A confrontação tem início justamente com a tela Vista do Lago de Nemi, pintada por Wilson em 1758 e inspiração quatro décadas depois para Eneias e a Sibila, Lago de Averne, um dos primeiros óleos de Turner.
É preciso se deter frente a essa e outras telas de Wilson, a gravuras de Piranesi e aquarelas do contemporâneo Girtin, para ter a dimensão do salto de originalidade protagonizado por Turner anos mais tarde.
Esse movimento tem como estímulo a primeira viagem do pintor ao continente em 1802. Turner visita o Louvre, descobre as cores renascentistas de Tiziano, que reverencia em Sagrada Família, e se encanta por Poussin, especialmente a tela Inverno (A Enchente), parte da monumental série das quatro estações.
A obra terá uma versão homônima por Turner também de largas proporções.
Nos anos seguintes, o pintor retribuirá outras descobertas, como no caso de Canaletto, quando visita a Itália. O significativo é que o faz sem se fixar nas duas poéticas artísticas de raiz romântica em vigor.
Entre o chamado "sublime", representação grandiosa e hostil da natureza, e seu diverso, o "pitoresco", que prega a ideia do agradável marcada pela imperfeição e não mais pela perspectiva clássica, Turner é tributário de ambas.
Borrões. Embora não assuma a estética pitoresca, como faz seu grande rival Constable, Turner simboliza-a nos borrões, ou manchas, como preferem os estudiosos, com que pinta suas marinhas, "grandes massas de luz e sombra" no dizer de Argan.
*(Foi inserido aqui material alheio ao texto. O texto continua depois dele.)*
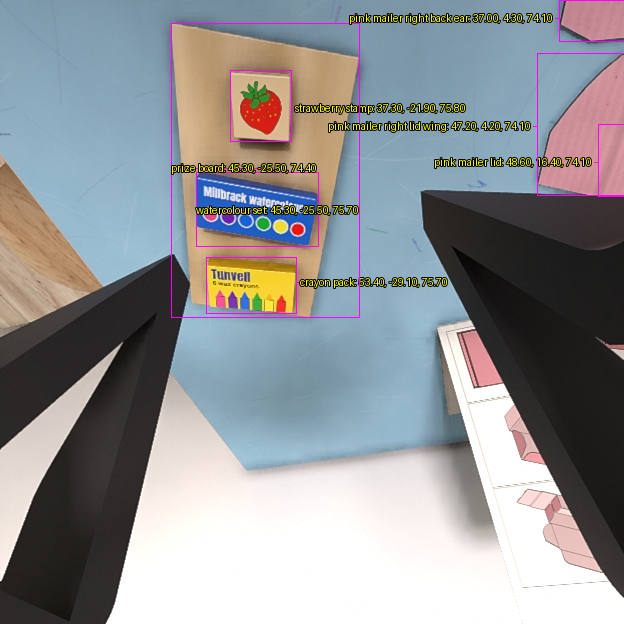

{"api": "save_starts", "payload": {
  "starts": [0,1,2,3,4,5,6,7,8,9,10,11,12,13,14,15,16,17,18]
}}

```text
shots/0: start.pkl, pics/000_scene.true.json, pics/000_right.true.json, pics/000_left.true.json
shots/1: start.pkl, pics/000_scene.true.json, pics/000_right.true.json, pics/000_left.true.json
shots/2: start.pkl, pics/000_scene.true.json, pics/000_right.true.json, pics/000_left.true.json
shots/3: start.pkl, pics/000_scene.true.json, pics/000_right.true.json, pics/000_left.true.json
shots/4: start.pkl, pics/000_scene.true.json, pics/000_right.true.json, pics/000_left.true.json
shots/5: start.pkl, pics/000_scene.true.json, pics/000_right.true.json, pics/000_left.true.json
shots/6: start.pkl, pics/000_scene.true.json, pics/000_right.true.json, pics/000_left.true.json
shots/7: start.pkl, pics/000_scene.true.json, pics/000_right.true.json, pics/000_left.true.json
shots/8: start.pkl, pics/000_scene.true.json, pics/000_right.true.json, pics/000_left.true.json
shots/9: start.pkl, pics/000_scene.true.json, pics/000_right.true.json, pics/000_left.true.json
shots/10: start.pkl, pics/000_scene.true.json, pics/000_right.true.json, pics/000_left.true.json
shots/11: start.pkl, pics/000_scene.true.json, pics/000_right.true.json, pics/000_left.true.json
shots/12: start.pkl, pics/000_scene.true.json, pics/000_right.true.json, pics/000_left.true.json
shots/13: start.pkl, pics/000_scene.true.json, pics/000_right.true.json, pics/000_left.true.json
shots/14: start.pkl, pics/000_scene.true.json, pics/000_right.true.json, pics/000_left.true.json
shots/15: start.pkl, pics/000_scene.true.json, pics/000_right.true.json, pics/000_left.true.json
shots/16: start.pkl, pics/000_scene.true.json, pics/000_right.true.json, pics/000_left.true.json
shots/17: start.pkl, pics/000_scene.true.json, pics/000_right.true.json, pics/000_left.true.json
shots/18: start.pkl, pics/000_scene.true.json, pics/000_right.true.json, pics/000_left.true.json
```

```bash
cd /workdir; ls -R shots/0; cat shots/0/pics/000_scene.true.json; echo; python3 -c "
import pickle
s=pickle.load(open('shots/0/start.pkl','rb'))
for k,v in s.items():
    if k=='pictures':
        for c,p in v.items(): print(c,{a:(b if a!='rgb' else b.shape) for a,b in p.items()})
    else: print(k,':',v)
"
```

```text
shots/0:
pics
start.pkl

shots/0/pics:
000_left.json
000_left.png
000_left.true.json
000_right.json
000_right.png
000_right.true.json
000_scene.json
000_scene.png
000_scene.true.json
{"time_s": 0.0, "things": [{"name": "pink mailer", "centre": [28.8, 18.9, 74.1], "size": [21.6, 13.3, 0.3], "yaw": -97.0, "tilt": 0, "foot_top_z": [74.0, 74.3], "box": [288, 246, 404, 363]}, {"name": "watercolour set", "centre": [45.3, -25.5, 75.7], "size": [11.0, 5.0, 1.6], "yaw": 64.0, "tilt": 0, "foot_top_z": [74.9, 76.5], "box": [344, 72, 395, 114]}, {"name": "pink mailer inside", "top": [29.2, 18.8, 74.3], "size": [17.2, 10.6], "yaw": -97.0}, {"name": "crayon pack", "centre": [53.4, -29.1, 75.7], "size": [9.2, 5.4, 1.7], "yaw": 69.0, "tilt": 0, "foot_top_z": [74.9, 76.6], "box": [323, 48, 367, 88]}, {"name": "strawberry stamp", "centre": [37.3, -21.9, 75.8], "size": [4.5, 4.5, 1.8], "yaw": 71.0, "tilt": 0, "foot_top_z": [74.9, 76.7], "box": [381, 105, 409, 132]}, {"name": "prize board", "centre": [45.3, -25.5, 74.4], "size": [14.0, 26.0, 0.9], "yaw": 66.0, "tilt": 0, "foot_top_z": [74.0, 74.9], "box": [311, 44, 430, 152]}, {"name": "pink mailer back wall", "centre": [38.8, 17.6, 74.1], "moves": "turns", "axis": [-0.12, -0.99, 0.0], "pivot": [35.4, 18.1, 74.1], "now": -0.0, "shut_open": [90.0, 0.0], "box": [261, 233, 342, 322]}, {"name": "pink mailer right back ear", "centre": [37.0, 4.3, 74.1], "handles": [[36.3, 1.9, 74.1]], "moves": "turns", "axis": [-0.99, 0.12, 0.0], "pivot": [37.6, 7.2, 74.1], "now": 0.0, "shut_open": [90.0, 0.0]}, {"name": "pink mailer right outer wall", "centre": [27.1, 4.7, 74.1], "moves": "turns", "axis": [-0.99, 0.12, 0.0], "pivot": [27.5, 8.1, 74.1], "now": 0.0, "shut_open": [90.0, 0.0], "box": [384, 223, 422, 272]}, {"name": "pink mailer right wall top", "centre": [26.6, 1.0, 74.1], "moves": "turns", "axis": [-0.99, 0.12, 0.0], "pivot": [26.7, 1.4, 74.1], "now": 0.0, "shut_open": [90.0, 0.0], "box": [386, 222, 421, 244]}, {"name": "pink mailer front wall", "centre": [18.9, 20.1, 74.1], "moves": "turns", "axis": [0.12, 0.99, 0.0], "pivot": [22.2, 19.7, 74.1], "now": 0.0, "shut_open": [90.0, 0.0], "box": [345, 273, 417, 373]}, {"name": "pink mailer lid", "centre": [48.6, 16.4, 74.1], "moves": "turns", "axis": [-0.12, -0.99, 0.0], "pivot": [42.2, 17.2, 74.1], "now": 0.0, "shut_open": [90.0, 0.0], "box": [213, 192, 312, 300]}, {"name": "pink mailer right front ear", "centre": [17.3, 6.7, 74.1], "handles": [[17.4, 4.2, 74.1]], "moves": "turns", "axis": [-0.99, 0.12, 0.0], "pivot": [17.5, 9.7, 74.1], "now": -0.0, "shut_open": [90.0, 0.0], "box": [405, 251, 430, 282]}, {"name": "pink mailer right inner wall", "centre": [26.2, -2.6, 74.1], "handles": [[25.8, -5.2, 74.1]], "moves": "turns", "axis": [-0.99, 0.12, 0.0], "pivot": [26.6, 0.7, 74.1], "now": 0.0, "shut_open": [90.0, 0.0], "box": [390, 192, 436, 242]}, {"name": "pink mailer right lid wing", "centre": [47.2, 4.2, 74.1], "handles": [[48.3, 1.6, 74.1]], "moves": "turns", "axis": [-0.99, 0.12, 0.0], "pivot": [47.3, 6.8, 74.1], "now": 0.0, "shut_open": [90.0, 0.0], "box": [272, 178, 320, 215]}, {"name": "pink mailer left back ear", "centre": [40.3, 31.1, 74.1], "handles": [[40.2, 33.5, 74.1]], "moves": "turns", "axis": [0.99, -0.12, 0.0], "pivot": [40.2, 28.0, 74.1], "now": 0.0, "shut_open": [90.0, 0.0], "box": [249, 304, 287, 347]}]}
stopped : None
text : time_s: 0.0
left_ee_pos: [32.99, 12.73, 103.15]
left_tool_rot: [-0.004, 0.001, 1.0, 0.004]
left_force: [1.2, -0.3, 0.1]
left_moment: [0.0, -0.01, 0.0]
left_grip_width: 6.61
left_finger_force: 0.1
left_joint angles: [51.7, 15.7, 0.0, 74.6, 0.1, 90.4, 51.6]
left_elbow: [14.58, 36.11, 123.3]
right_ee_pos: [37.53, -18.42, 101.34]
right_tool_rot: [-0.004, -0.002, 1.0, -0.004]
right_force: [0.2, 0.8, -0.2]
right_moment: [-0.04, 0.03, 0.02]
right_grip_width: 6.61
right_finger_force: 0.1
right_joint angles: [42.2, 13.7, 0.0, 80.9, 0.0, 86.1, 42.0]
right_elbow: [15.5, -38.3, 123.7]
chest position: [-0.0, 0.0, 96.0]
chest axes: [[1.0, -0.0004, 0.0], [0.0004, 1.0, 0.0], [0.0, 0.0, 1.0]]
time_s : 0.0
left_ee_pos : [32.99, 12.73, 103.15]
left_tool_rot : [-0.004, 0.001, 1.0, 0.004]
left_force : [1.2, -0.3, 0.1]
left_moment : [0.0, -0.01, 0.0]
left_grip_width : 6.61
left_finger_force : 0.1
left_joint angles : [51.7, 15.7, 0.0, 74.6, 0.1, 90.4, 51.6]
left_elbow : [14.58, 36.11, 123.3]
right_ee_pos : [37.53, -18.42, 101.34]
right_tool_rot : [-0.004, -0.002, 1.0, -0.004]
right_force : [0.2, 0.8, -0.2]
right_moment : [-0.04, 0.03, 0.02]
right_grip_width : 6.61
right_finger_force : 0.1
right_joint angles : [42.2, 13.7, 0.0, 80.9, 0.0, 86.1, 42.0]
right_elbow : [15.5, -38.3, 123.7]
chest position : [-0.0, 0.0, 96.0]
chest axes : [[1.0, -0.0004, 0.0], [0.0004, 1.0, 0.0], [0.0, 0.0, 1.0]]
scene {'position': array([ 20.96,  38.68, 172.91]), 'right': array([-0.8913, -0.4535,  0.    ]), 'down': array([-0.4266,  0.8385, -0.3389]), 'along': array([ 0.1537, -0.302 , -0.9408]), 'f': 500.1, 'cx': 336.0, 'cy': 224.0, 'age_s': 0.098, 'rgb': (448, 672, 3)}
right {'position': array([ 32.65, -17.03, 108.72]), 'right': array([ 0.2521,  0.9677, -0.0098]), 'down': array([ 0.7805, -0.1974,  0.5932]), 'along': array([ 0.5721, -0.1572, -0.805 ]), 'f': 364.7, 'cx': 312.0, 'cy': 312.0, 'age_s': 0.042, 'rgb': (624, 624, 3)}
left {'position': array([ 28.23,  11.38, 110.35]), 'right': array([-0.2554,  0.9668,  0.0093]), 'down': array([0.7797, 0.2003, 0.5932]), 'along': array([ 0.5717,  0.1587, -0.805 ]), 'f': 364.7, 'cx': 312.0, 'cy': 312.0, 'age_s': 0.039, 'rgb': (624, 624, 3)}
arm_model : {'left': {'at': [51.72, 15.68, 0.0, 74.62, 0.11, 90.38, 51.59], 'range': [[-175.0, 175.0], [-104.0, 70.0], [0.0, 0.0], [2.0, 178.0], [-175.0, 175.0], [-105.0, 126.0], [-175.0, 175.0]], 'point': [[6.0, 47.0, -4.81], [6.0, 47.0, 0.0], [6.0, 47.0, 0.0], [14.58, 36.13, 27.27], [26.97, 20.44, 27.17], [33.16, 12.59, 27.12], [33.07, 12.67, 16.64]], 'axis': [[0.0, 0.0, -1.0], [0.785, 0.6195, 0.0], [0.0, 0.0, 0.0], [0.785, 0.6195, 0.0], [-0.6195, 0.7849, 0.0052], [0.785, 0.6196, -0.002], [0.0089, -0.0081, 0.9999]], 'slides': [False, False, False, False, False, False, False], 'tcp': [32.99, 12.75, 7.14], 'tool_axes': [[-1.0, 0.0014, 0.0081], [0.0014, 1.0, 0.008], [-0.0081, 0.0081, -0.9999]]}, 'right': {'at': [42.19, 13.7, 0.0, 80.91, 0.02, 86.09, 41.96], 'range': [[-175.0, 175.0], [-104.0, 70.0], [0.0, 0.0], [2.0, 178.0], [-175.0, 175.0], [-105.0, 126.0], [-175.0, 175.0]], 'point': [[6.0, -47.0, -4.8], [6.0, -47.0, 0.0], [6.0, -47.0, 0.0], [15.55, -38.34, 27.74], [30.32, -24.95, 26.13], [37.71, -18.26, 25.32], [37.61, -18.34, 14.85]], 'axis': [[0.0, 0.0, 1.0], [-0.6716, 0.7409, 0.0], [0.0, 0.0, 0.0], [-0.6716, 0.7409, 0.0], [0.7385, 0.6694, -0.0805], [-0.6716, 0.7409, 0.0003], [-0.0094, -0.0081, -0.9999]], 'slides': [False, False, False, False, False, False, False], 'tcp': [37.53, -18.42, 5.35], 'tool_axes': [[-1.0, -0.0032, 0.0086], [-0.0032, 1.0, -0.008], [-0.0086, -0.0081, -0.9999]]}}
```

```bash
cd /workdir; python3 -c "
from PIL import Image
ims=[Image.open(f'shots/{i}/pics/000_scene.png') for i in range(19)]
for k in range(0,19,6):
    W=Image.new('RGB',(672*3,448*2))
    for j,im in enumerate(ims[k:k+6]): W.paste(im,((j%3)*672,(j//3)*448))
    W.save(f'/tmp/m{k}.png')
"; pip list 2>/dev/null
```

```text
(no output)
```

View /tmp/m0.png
Este, em ensaio sobre o pintor na coletânea Arte Moderna na Europa - De Hogarth a Picasso, agora editado pela Companhia das Letras, defende que o artista não se posiciona e sim supera "as grandes correntes do século 18 (...), numa formulação tão nova e moderna (...) que poderá agir fortemente, um século ou quase mais tarde, sobre as posturas mais recentes da arte inglesa".
Sua análise é tanto mais acurada quando se verifica que Turner retomou, na fase final da carreira, o classicismo de Lorrain e o estilo das marinhas holandesas, como na magistral Tempestade de Neve, de 1842, obra já liberta dos traços dos mestres.
A julgar pelo que se testemunha na exposição, Argan talvez tenha sido até contido em sua previsão.
QUEM É
WILLIAM TURNER
PINTORINGLÊS
CV: O pintor romântico Joseph Mallord William Turner nasceu em Londres, em 1775, e morreu em Chelsea, em 1851. Tornou-se dos mais importantes nomes da Inglaterra. Dedicou-se, principalmente, à paisagens e suas obras mais significativas pertencem à National Gallery e à Tate, em Londres.